About a year ago I embarked on a project to try and take all
the legs of my family tree back to their immigrant roots (*1). My ancestral
lines are nearly all in New England (CT and MA) and I was able to document 1084
ancestors who were part of the Great Migration coming between 1620 and 1650. I
had 78 ancestors who came to this country at other times or from other
countries. And I hit 37 “brick walls” where I was not able to follow a particular
line any farther.
With the enforced stay at home because of the Corona Virus,
I thought this would be a good chance to see if I could make the same effort
(many many hours over several days) and do the same with my wife’s family tree.
I had done much of it a few years ago, so this was primarily an effort at going
back the last few generations from where I had stopped.
Overall Results
My wife is from the upper part of Michigan (Charlevoix) just
below the Mackinaw Bridge, and most of her immediate ancestors are from the
same area. Let me give a quick summary before I get into the details. She has
504 great migration ancestors in her family tree (about half of the number in
mine). In addition, I found 62 other immigrants and 67 brick walls.
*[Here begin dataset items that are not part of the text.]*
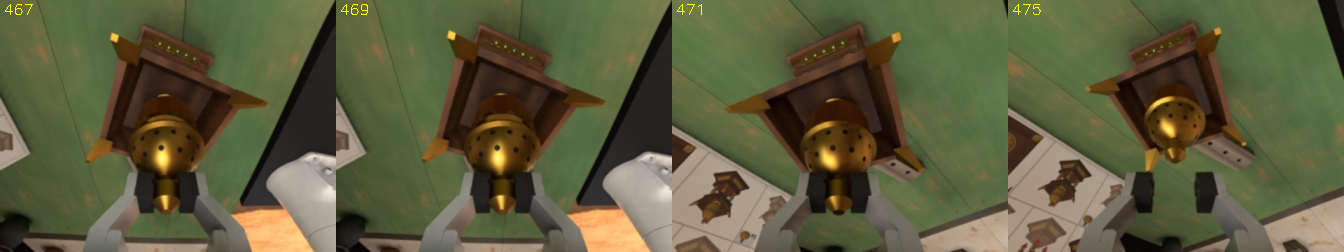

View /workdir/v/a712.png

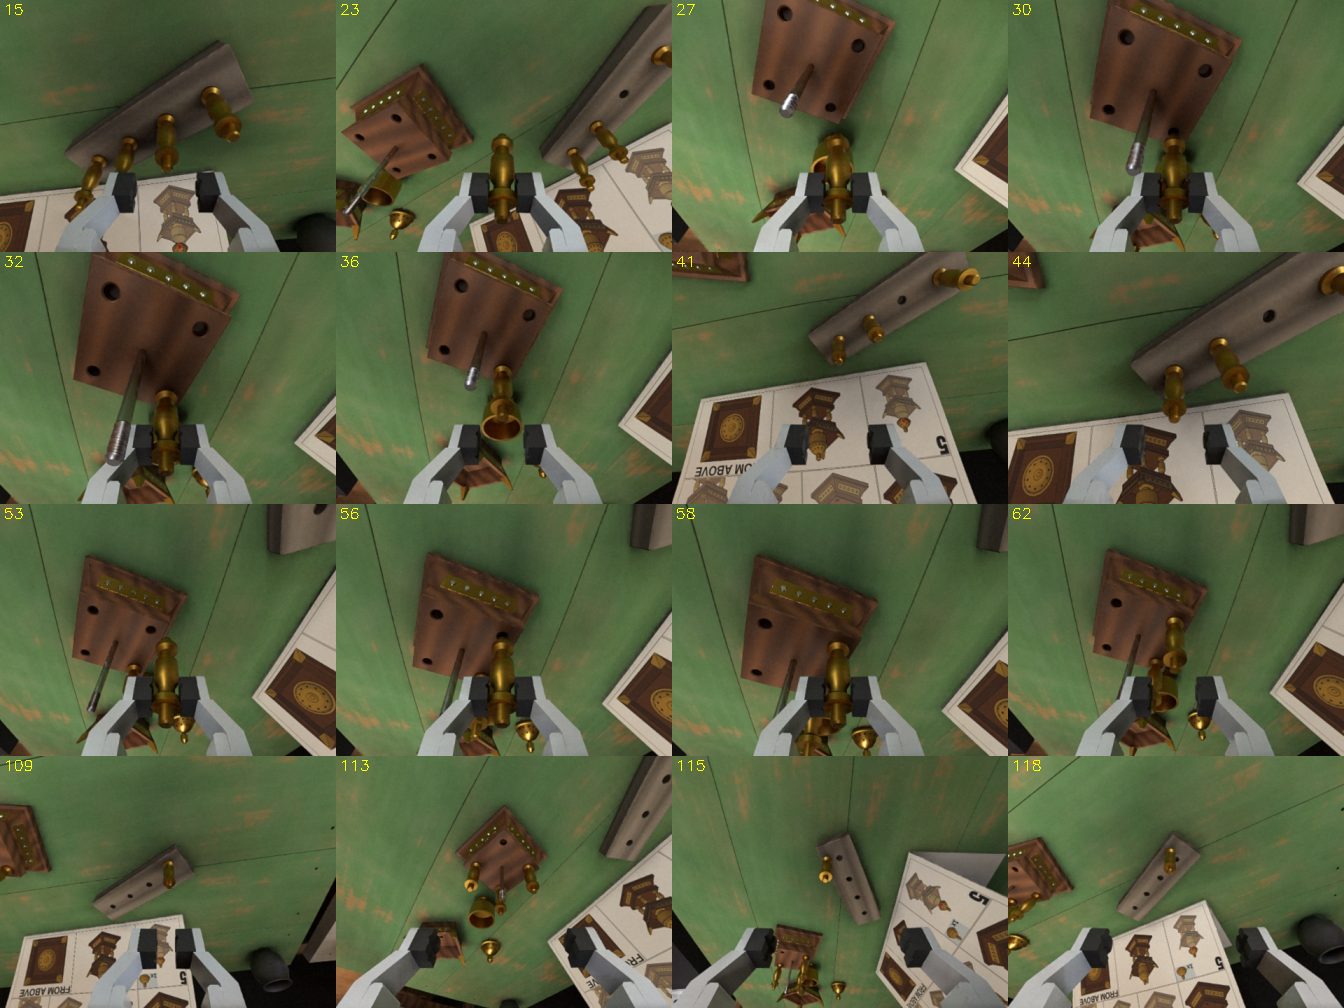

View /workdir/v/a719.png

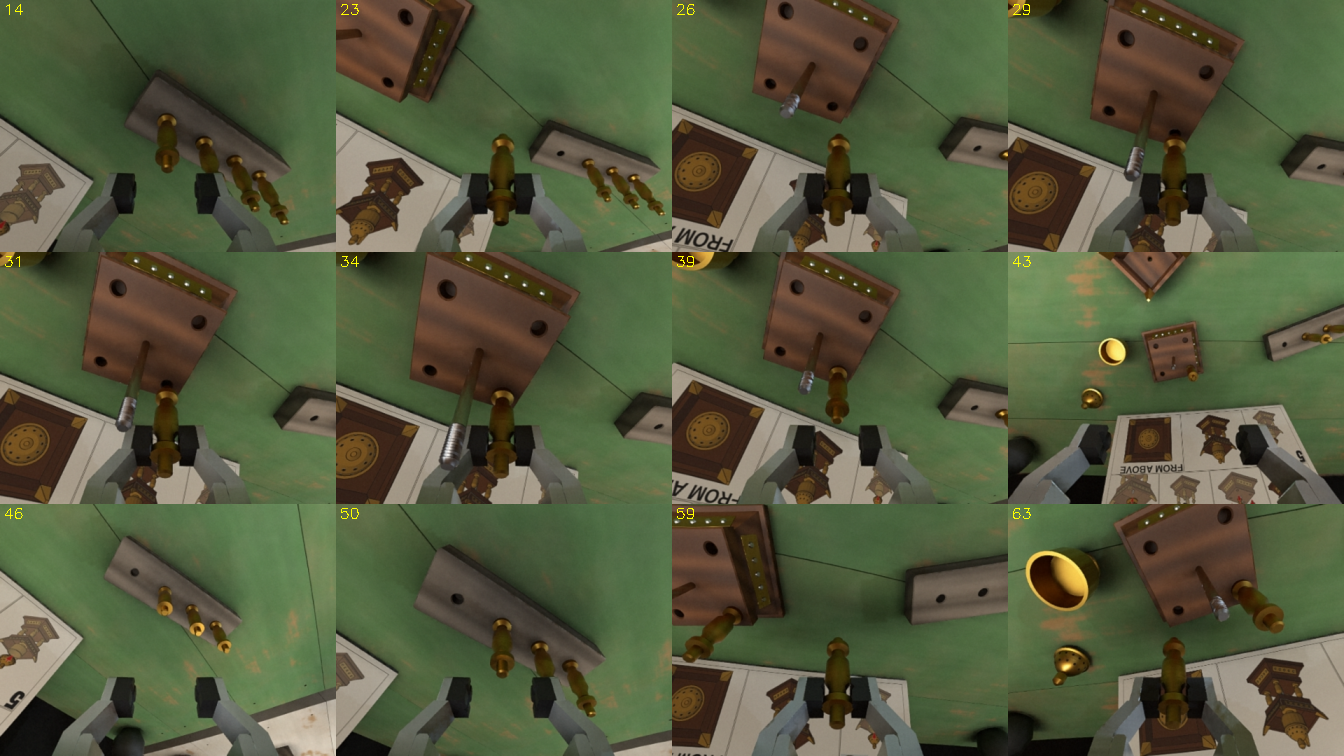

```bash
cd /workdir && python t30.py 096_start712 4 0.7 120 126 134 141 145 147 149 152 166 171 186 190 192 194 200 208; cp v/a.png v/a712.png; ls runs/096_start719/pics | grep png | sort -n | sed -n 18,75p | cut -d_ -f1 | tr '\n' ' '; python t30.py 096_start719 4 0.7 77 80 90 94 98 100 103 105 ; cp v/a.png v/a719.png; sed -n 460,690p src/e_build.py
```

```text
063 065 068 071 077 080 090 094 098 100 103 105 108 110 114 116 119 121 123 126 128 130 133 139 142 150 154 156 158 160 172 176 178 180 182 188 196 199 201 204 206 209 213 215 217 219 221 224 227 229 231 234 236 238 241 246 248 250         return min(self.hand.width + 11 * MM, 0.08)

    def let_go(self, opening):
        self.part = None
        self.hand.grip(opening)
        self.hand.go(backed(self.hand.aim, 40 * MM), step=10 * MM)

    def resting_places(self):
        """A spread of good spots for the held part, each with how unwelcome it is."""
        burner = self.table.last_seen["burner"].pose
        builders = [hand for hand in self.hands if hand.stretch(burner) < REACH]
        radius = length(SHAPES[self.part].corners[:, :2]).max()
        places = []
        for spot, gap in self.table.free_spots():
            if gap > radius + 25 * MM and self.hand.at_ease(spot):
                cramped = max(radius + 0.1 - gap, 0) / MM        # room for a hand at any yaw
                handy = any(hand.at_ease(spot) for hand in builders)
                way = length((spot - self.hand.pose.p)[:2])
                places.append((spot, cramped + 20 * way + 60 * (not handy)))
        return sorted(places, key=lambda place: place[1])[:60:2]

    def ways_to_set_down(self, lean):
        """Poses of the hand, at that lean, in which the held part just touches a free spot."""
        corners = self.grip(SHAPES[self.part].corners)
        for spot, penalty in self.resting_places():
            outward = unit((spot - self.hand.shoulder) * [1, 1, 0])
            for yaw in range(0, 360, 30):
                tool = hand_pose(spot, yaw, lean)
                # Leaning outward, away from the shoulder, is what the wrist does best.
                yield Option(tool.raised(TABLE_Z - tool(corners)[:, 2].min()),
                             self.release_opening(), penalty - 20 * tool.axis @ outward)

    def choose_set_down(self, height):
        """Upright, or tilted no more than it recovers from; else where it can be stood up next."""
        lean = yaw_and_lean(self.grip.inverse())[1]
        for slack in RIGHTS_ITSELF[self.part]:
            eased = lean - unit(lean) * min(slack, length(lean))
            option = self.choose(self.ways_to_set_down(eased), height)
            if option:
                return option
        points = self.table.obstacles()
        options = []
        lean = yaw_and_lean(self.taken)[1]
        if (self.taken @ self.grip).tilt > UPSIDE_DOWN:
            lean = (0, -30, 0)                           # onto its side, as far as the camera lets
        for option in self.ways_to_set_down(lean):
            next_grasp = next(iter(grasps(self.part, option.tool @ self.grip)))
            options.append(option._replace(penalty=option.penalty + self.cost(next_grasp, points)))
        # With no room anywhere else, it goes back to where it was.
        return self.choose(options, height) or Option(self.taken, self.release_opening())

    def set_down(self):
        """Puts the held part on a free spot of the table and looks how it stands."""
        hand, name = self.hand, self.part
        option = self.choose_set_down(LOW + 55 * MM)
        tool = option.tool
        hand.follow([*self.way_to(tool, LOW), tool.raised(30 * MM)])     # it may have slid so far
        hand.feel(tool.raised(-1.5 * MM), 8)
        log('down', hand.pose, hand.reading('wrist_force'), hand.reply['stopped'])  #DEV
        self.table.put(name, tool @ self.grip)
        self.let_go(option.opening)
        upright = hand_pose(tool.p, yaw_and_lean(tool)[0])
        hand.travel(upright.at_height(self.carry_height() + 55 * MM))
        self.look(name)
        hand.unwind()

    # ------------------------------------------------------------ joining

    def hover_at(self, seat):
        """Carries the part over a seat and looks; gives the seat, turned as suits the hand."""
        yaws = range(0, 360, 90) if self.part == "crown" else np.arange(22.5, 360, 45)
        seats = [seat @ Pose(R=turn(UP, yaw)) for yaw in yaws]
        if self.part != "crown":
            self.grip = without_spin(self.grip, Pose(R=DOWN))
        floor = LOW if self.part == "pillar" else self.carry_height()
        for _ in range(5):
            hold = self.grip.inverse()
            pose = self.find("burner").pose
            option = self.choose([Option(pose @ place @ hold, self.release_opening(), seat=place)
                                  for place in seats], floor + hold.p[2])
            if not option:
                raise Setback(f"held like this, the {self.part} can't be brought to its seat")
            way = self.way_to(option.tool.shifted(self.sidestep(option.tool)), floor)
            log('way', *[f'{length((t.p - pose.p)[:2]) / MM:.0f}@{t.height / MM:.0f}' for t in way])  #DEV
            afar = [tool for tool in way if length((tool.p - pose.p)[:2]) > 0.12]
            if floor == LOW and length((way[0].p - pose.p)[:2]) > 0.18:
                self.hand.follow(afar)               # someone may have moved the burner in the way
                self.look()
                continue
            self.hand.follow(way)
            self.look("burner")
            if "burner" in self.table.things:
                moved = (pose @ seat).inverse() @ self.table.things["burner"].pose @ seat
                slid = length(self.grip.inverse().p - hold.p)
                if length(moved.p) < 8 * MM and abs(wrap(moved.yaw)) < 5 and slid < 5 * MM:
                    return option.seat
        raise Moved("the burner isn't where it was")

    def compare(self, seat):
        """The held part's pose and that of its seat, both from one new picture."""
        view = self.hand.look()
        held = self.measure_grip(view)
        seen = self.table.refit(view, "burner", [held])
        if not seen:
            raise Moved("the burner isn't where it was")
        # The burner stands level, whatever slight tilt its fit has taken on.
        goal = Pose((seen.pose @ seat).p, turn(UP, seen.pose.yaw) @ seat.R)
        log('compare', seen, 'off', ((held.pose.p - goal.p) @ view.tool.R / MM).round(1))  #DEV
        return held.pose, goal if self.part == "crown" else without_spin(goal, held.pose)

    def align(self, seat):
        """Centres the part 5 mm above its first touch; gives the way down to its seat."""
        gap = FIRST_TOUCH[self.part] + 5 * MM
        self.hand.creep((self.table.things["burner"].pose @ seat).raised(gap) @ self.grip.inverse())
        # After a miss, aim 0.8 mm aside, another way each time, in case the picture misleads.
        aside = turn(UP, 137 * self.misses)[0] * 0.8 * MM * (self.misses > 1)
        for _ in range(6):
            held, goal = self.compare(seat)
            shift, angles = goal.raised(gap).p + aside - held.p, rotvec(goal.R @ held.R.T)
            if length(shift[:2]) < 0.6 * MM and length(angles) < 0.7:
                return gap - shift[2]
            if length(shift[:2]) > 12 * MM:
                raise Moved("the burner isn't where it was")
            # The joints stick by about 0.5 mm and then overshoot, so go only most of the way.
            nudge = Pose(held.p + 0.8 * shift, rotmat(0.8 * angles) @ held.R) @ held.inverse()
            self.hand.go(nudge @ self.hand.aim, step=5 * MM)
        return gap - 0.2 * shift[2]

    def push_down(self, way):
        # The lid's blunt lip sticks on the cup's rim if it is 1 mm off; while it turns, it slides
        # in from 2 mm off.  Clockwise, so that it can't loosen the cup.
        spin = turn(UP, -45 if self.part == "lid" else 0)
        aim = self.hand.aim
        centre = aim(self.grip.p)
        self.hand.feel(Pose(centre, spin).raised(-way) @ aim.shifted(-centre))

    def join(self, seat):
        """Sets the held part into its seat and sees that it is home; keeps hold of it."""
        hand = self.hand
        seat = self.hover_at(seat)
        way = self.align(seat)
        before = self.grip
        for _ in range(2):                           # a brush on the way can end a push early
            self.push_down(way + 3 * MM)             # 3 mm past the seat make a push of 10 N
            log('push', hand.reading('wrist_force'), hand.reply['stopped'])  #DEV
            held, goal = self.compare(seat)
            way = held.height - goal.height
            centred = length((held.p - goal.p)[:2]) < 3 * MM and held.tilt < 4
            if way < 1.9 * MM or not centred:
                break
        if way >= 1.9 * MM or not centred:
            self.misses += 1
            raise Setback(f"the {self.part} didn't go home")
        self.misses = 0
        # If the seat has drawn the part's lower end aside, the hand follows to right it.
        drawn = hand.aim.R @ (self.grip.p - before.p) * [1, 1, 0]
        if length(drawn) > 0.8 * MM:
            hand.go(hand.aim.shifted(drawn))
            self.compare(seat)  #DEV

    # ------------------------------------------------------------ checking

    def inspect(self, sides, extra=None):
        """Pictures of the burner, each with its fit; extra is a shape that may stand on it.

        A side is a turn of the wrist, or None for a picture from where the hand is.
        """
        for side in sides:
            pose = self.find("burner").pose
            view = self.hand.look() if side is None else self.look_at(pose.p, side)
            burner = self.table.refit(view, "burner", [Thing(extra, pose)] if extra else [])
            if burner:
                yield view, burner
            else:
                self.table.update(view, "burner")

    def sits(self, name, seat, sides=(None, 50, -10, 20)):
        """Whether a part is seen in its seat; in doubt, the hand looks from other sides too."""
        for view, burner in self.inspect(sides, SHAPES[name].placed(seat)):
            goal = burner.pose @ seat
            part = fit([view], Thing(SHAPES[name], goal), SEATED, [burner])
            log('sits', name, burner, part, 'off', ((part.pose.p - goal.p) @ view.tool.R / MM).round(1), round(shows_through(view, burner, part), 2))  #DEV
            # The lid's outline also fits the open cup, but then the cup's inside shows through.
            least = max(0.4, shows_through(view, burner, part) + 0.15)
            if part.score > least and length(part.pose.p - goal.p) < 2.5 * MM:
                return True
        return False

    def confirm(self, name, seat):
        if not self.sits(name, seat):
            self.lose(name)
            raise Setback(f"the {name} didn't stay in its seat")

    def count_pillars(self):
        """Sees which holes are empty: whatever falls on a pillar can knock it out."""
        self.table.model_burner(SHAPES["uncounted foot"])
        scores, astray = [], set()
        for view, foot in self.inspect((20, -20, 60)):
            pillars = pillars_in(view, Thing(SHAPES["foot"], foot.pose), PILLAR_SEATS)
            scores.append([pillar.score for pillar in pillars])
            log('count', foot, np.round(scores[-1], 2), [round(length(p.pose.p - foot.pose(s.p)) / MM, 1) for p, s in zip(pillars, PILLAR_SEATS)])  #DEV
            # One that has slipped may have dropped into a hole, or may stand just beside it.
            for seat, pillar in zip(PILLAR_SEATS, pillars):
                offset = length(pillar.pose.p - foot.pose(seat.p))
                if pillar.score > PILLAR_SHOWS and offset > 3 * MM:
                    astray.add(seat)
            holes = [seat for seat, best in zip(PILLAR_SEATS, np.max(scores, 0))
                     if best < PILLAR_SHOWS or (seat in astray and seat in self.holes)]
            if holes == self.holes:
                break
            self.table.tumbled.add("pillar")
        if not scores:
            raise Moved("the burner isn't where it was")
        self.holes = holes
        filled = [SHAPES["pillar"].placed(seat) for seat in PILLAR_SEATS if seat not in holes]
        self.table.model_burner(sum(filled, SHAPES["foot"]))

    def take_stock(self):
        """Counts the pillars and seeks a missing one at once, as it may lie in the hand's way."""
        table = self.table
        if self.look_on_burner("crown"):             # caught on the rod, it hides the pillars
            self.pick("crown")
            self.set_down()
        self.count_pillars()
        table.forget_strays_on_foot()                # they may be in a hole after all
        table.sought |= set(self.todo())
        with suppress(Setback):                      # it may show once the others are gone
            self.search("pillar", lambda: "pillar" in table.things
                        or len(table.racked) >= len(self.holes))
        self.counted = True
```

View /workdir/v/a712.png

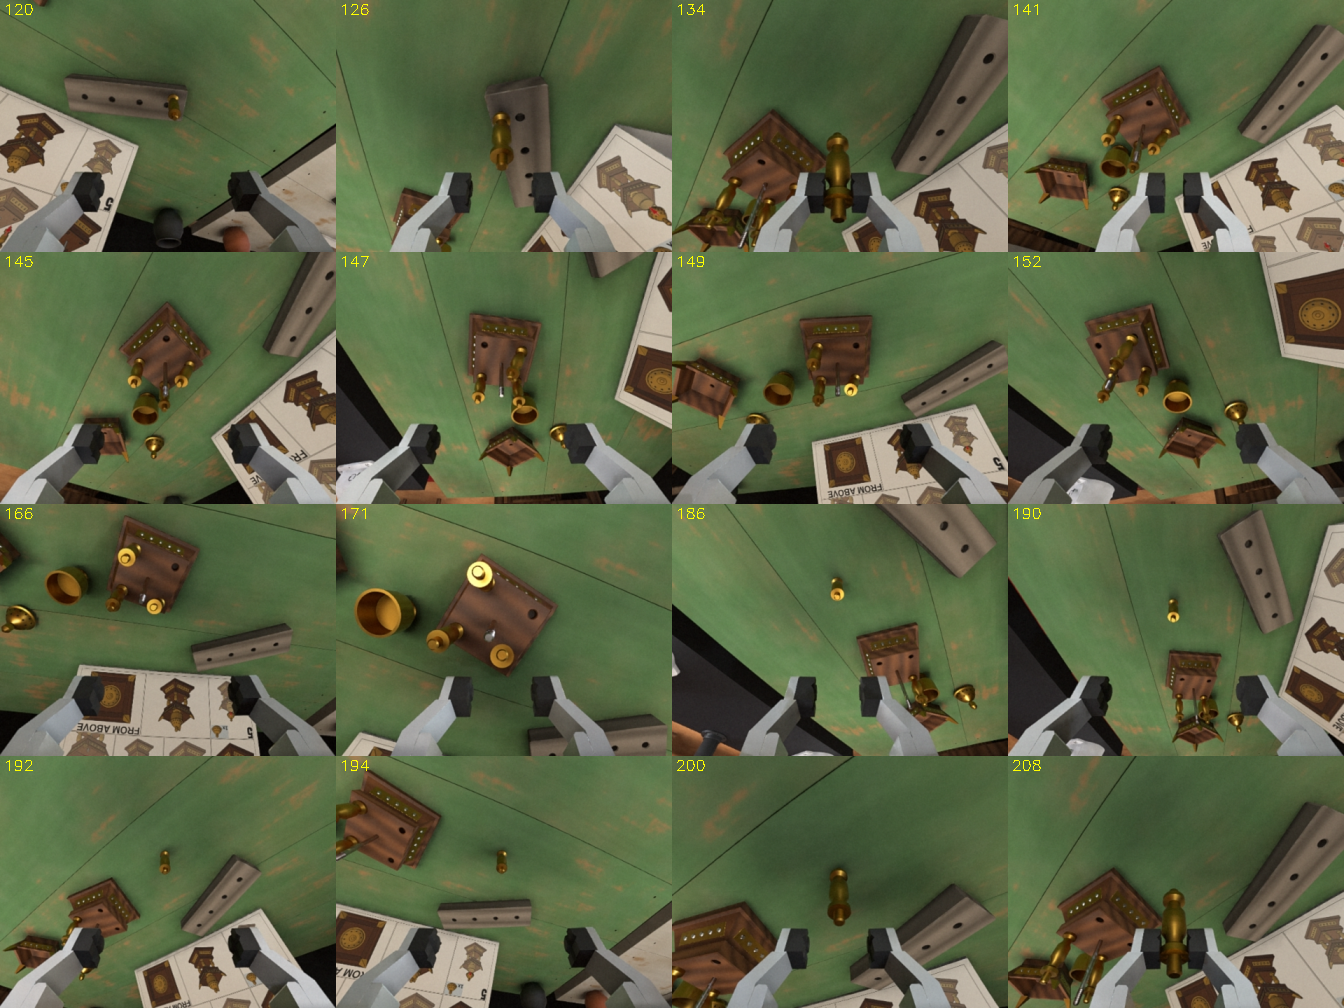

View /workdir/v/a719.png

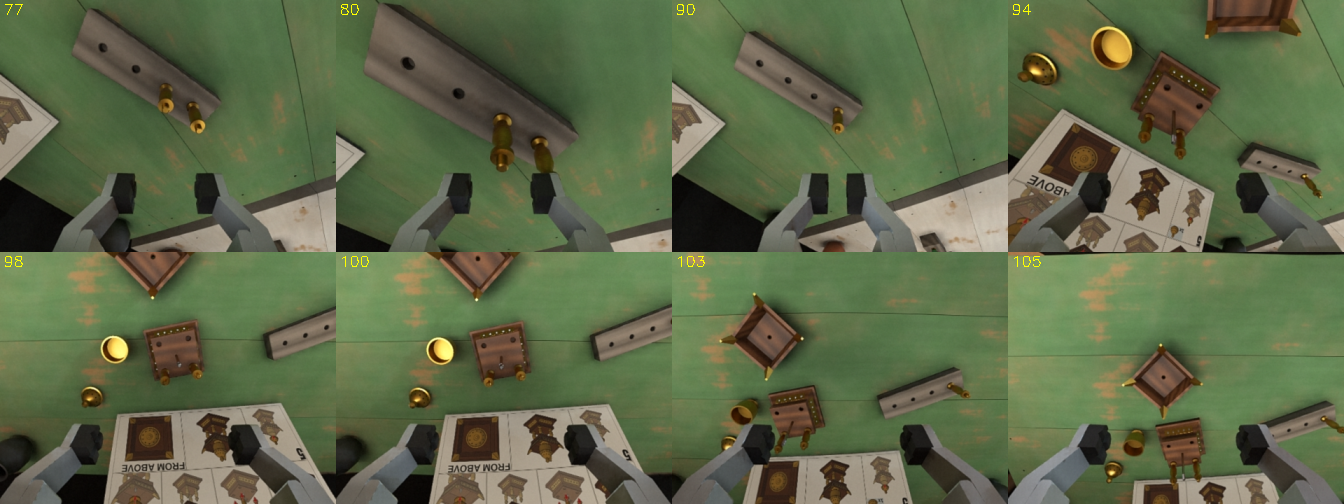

The primary reason for the lower numbers is that there are a
couple of lines in her family tree from fairly recent immigrations. Her
maternal grandmother, Cassie Cincush, comes from a couple of immigrant families
in the last part of the 1800s who came to the US from Germany/Prussia. That
eliminates a full 25% of any chance of going back the dozen or so generations
necessary to get back to the early 1600s. In addition, on her father’s side, she
has a great-great-grandfather, Christopher Columbus Swaney, whose family was
from Ireland in the 1800s and a great-grandfather, William Duba, who is of French-Canadian
stock. Those three individuals are the primary reason for the numbers being so
much lower than mine.
On the other hand, her maternal grandfather, Frank Wright,
even though he was from Michigan, was from a long line of English ancestors going
back to the same places as my ancestors in CT and MA. His ancestral lines are
the primary reason for much of the overlap in our family trees as I’ll detail
below. Her father’s family name, VanDeCar, goes back to the Dutch settlements
in the Hudson River Valley in the early 1600s. But that family married into
many other families over the years – some of which are part of the extensive
number of brick walls I have noted, but others of which are also from the same
English stock from New England.
Interesting Findings
I had previously documented a connection that I found
between my wife and I and how we were 10th cousins (*2) through our
descent from Thomas Rogers who came to this country on the Mayflower. But as I
completed her family tree and carefully checking for any individuals who I
already had in my ancestry tree, I kept finding additional common ancestors. In
the end, I found a total of 37 common sets of grandparents between us. There were
14 at the 11th cousin level, 15 at the 10th cousin level,
7 at the 9th cousin level, and one at the 8th cousin
level. How amazing that there is so much in common in our family trees –
especially between a fellow from CT and his wife from MI.
I was also able to document the first instance of a marriage
between first cousins in our family tree (actually first cousin once removed,
as the fellow married the first cousin of his mother). I’d found a couple of
second cousin marriages before, but this was the first one at that level of
relationship. There are many states that now prohibit this type of marriage
because of the possibility of genetic problems in any offspring, but such laws
did not exist back in the 1700s.
Conclusions
Although doing this type of research is very time consuming,
there is a great feeling of relief when you finally reach a stopping point. (Of
course one is never really “done” as I’d still like to do some in-depth
analysis of all the “brick walls” to see if I can eliminate some of them, and I’d
like to see how much support I can get for all those Great Migration ancestors
and when they arrived and on what ship.)
But finding so many connections between my wife and I has
been nothing short of amazing. Just one more reason for me to love her so much!